Did she know he was married with children?
And please don't stop the payment, he has an obligation to his child, however painful that is for you.

Take your time to absorb it all before making any decisions.

Outlook12 · 12/04/2018 19:57

i would rather sell and go separate ways. I don"t need 4 double bedrooms, small flat will do. WIll book solicitor when kids are back to school next week. my small salary now goes for extra curric for kids and some nice stuff.

OP posts:
Outlook12 · 12/04/2018 20:00

Toffee, she did know. In fact, she is a stable relationship herself, but not married. And she knew about the name.
I really hope that she is not getting British passport. But he can always invite her over, I guess.

OP posts:
Outlook12 · 12/04/2018 20:01

She WAS in relationship, don't know about the present status. Im possible to verify.

OP posts:
TheRagingGirl · 12/04/2018 20:03

I think you could ask him what personal expenditure of his he will forgo so that the £200 per month is no longer taken from his children & wife. Or what second job he will take on to earn the extra £50 per week?
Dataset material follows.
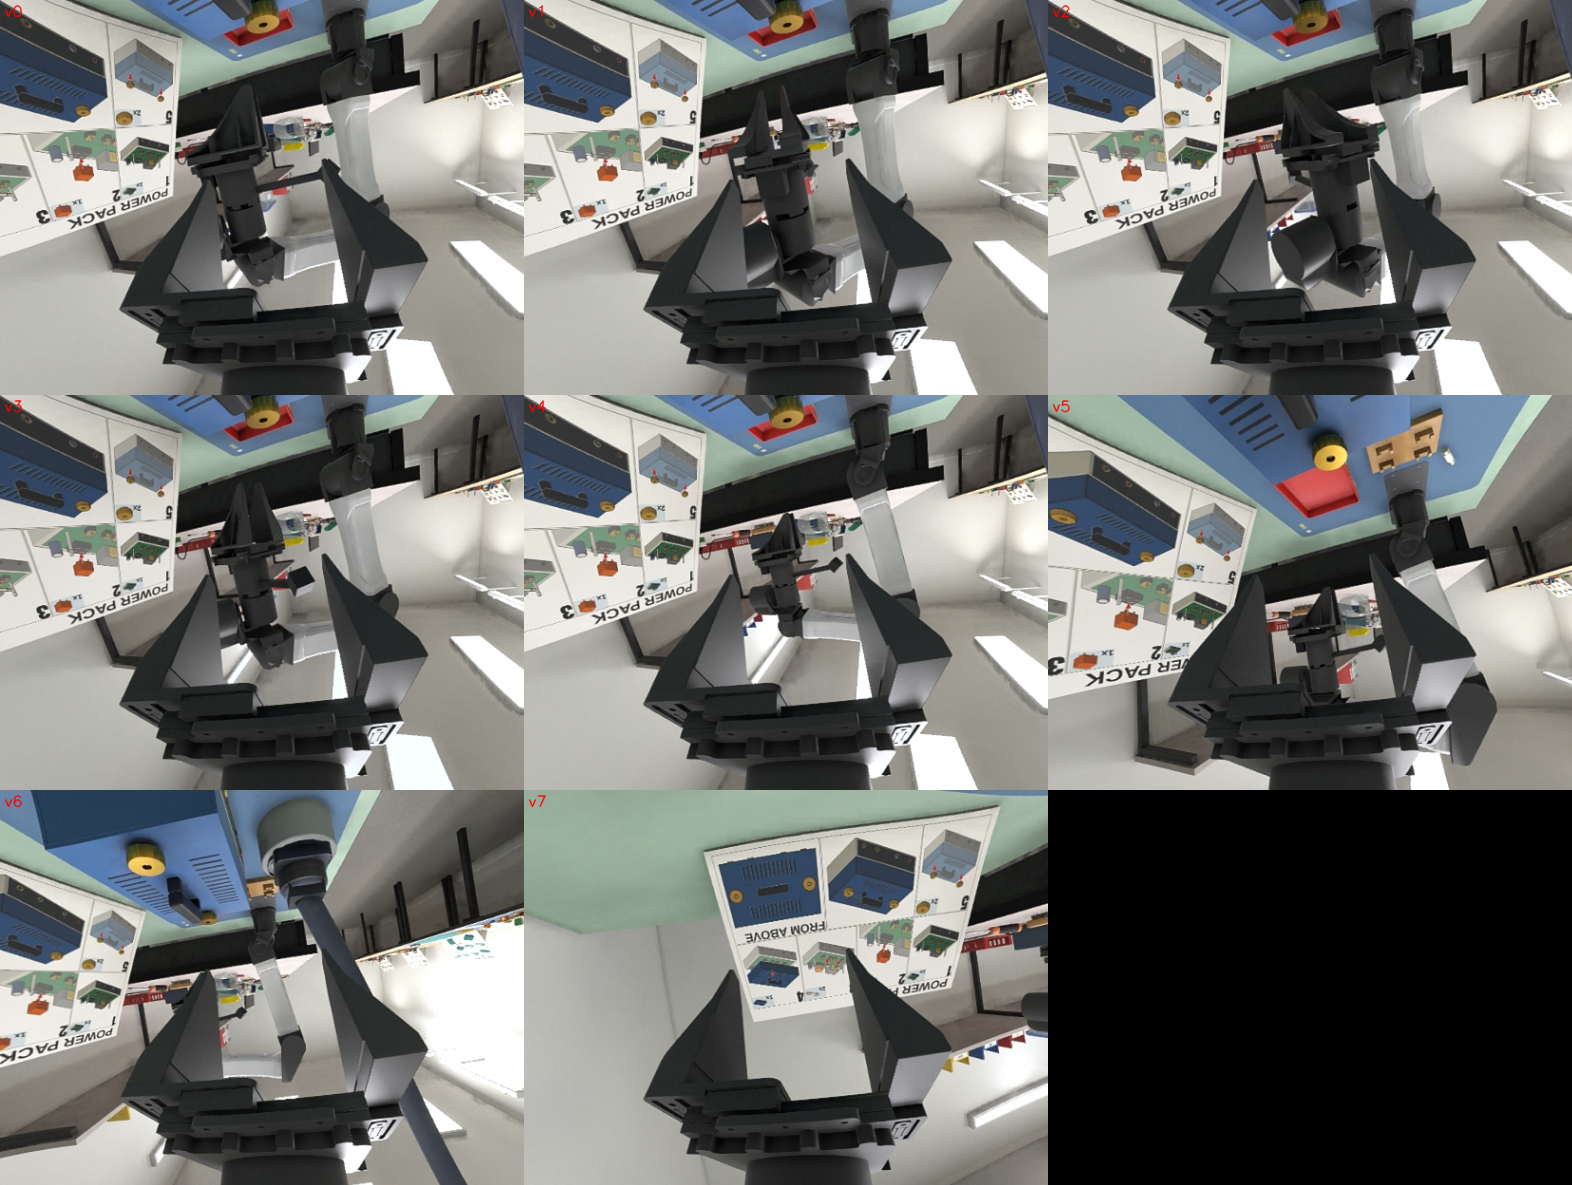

Of course he has to support his 3rd child he's a silly fool getting himself with another child like that but not at yours or your children's expense.

AdaColeman · 12/04/2018 20:04

He won't stop the payments to the child, he will just find a way of doing it that is harder for you to trace, and he's keen to keep getting photos etc, so clearly has no intention of cutting contact with OW, and you are just meant to suck that up Outlook!! What a total bastard.

He's very emotionally involved with OW & child by the sound of it.

You might be able to get a settlement that includes you staying in the house until the children finish full time education, you will be advised by your solicitor about that.